И не можно спрашивать, однако я именно спрашиваю:

— Она была не такой?

— Алёнка… — он усмехается мне в волосы, понимает и отвечает. — Она другой… была.

— Расскажи.

— Зачем?

— Легче… тебе.

А мне понятней, быть может.

Почему именно она?

Почему из всех твоих девушек она оказалась лучше всех, стала не временной, очередной, а любимой навсегда?

Почему так… быстро?

Что в ней было особенного?!

— Она любила каштановый мёд, — Дим всё ж заговаривает, начинает тогда, когда я перестаю ждать ответа и последние секунды, прежде чем выбраться из его рук, отсчитываю. — Я как-то исколесил весь город в поисках этого мёда. Нигде не было. Нашёл на выезде, у старого узбека, который носит тюбетейку и продаёт самые вкусные фрукты. Он мне продал мёд и подарил арбуз. Арбуз в феврале. Сладкий, сочный, будто летний. Алёнка сказала, что это чудо.

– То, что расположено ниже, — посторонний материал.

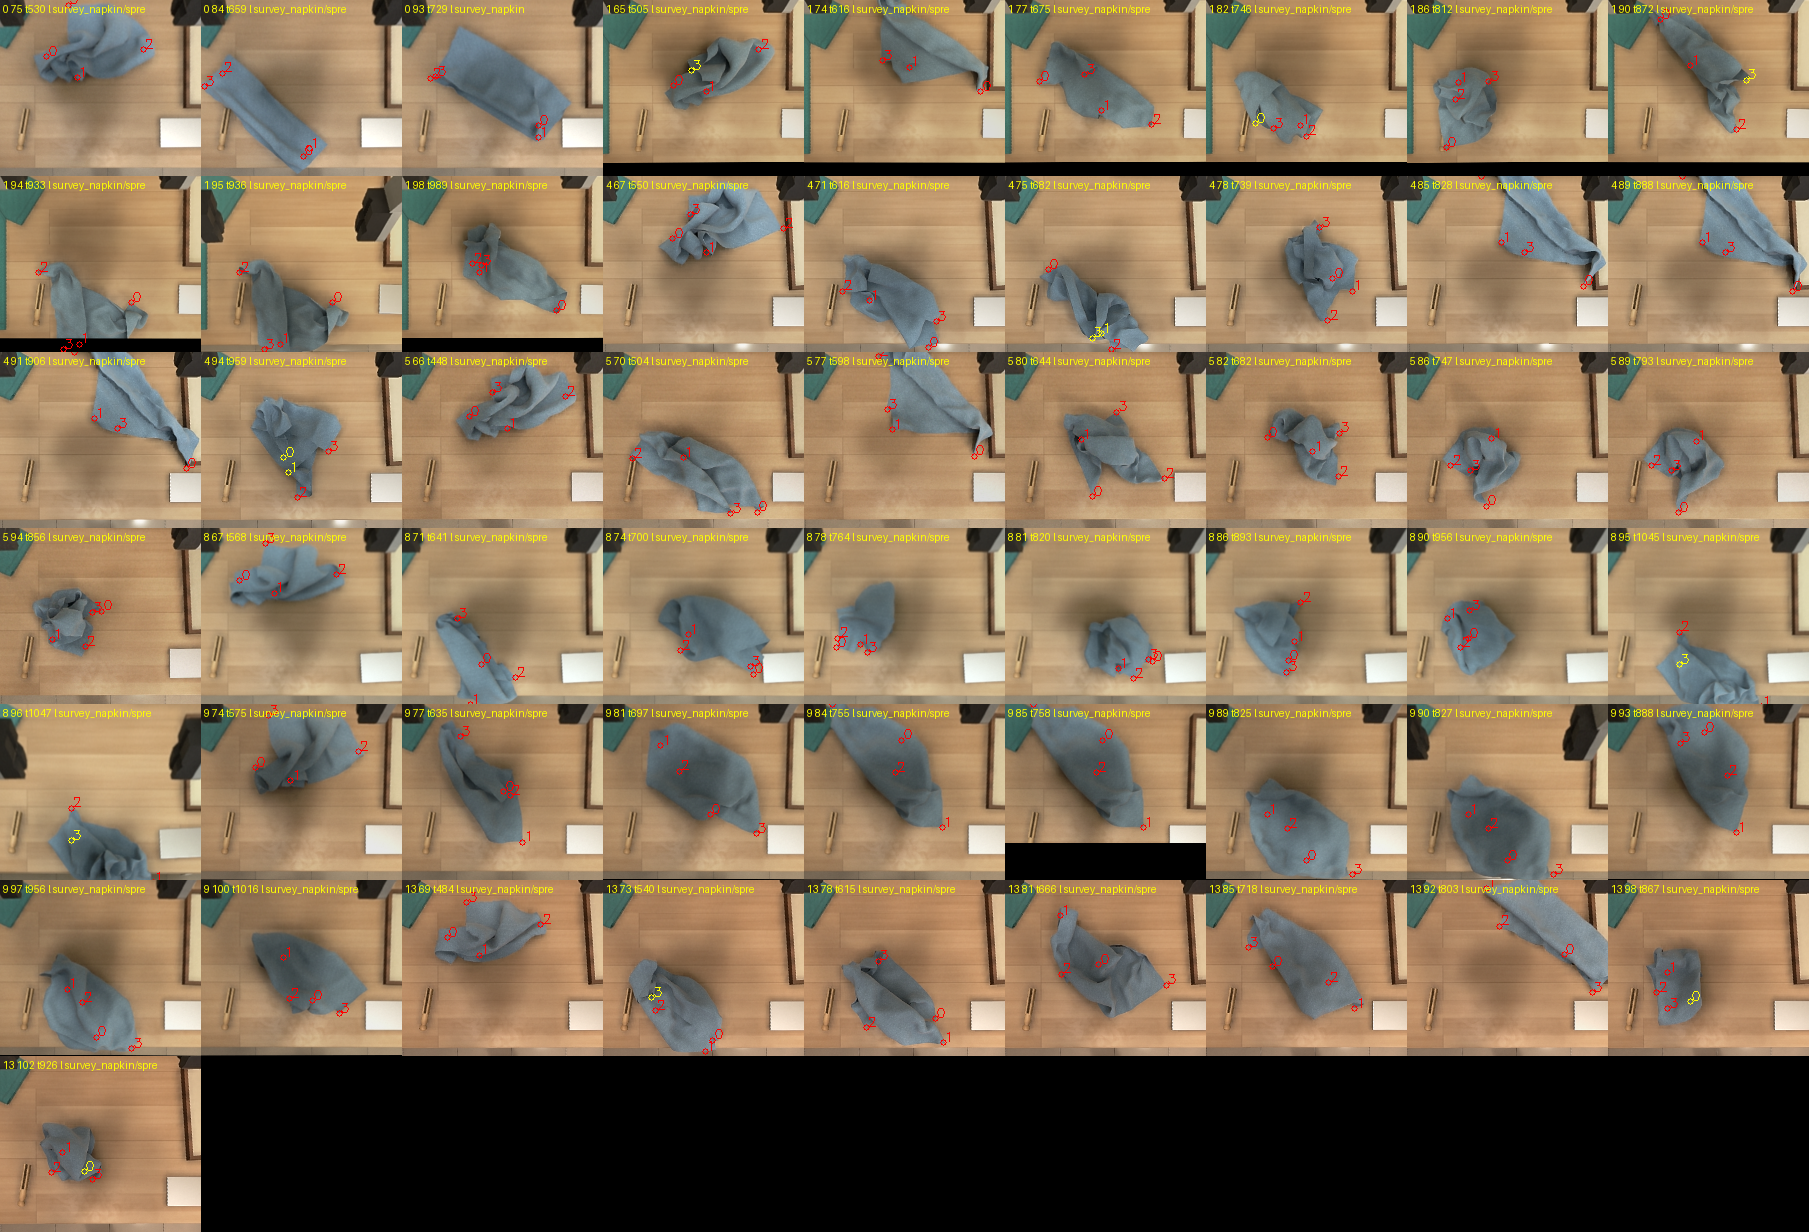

И сама она была явно чудом.

И спросила я зря.

Нельзя такое спрашивать, запрещёно подругами, советами в мудрых журналах и здравым смыслом. Ещё, возможно, порядочностью. Только я всё равно спросила, узнала про февральские арбузы, привезённые не пойми откуда, и каштановый мёд.

Сравнила.

Я мёд терпеть не могу.

— Она улыбалась ярко…

И смущённо.

Почему-то я помню исключительно смущённую улыбку, которая лицо Снегурочки в предновогоднюю ночь озаряла всё время, раздражала необъяснимо меня уже тогда. Её представил мне Ники, потребовал любить и жаловать, расписал как повезло ему и какое чудо она.